Baltimore has never been able to compete with the likes of, say, San Francisco or Boston or New York for major conventions such as national political conventions or the annual AMA or American Bar Association meetings. San Francisco offers about 30,000 hotel rooms and Boston about the same number. Both have massive convention centers. Baltimore has about 7000 hotel rooms available. Put another way, there are 40 hotels within the Greater Baltimore Area and 240 hotels in and around Boston. San Francisco advertises 187 hotels.  So expansion is the watchword of 2011 with meeting space as the centerpiece.

For example, the Chicago Merchandise Mart, the world’s largest meeting and display facility of its kind, has multiplied itself many times over and is now the size of a couple dozen football fields. The District of Columbia’s new convention center is falling short because National Harbor, on the banks of the Potomac River in Prince George’s County, has incorporated more than 200,000 square feet of meeting space adjoining its hotels and is outdrawing the convention hall in the nation’s capital. It is, nonetheless, a crap shoot to expand Baltimore’s convention accommodations. It is impossible to replicate San Francisco’s natural beauty and cultural appeal, to duplicate the Sunbelt’s climate or to mimic Boston’s compact walk-ability in a sprawling town such as Baltimore that’s designed on a massive grid.

But the advantage of Baltimore as a convention site is also a disadvantage to the city at-large. Unlike many other cities, Baltimore’s hospitality facilities exist in one long contiguous line along Pratt St., beginning at the ball yards and extending eastward into Little Italy, Harbor East and Fells Point. Along the waterfront route there’s the Convention Center, Harborplace, the National Aquarium and Power Plant, all accessible on an elongated strip of a linear package, kind of like an urban boardwalk. But on the downside, while most visitors and conventioneers cling to waterfront center of attraction, the rest of the city and its cultural and entertainment attractions, i.e., the Walters Art Gallery and the Baltimore Museum of Art, remain unexplored by outsiders because of their distance from the core convention area. The Baltimore Connecter, as convenient as it is, just doesn’t go far enough in any direction. Truth be told, there are areas of the city that outsiders shouldn’t see.
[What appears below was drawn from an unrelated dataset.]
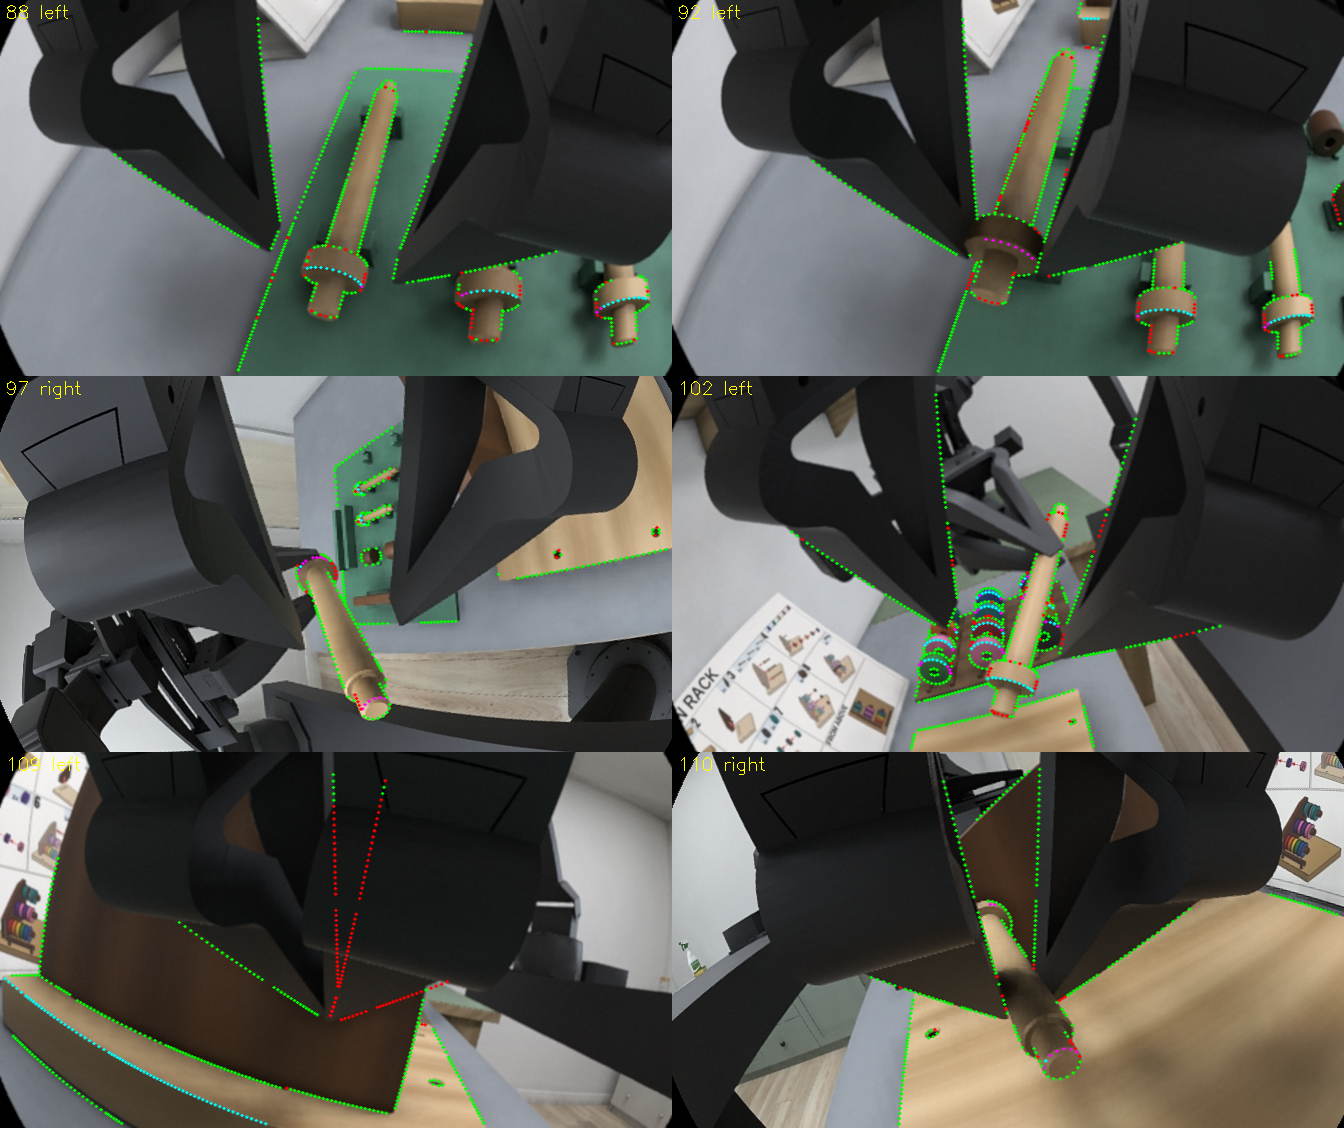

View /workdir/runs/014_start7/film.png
A major drawback that Baltimore has suffered since the early 1970s is the notion that it is not a destination city but is a pit stop or a lunch break somewhere between Philadelphia and Washington. To some extent that is still true despite every effort to lure tourists and conventioneers with constantly expanding attractions. In addition to Hackerman’s convention complex proposal, there are other ideas on somebody’s desk to refresh the aging Inner Harbor into kind of a thermonuclear theme park. They include light shows, Baltimore’s rendition of the Eiffel tower, rides and other municipal Tinker Toys, kind a Hershey Park or King’s Dominion by the Bay, tacky but alluring. If only the ministers of influence had had the cojones to include a full-blown casino in the mix.

But the critical point to the business side of Baltimore is the expansion of its convention complex. It immediately elevates the size of the meetings Baltimore can accommodate as well as advances the importance of the city as serious bidder in the lucrative convention competitions. What’s more, it is, in a modest way, Baltimore’s own stimulus program for the construction industry even if Hackerman does personally benefit. He’s built, through his company, Whiting Turner Construction, most of the major structures in the area anyway. And he delivers on schedule and within bid.

The proposal comes at a time when Baltimore, what H. L. Mencken described as “the ruins of a once great medieval city,” could use a physical as well as a psychological lift during a time of economic stress as well as a point when the smudges of age are beginning to show on the fading glitz of two or three decades ago. And it’s not often that opportunities such as the proposed public/private venture of a new convention complex meet with near universal acceptance. On the surface, unless unforeseen impediments arise, it seems like an offer the city can’t refuse.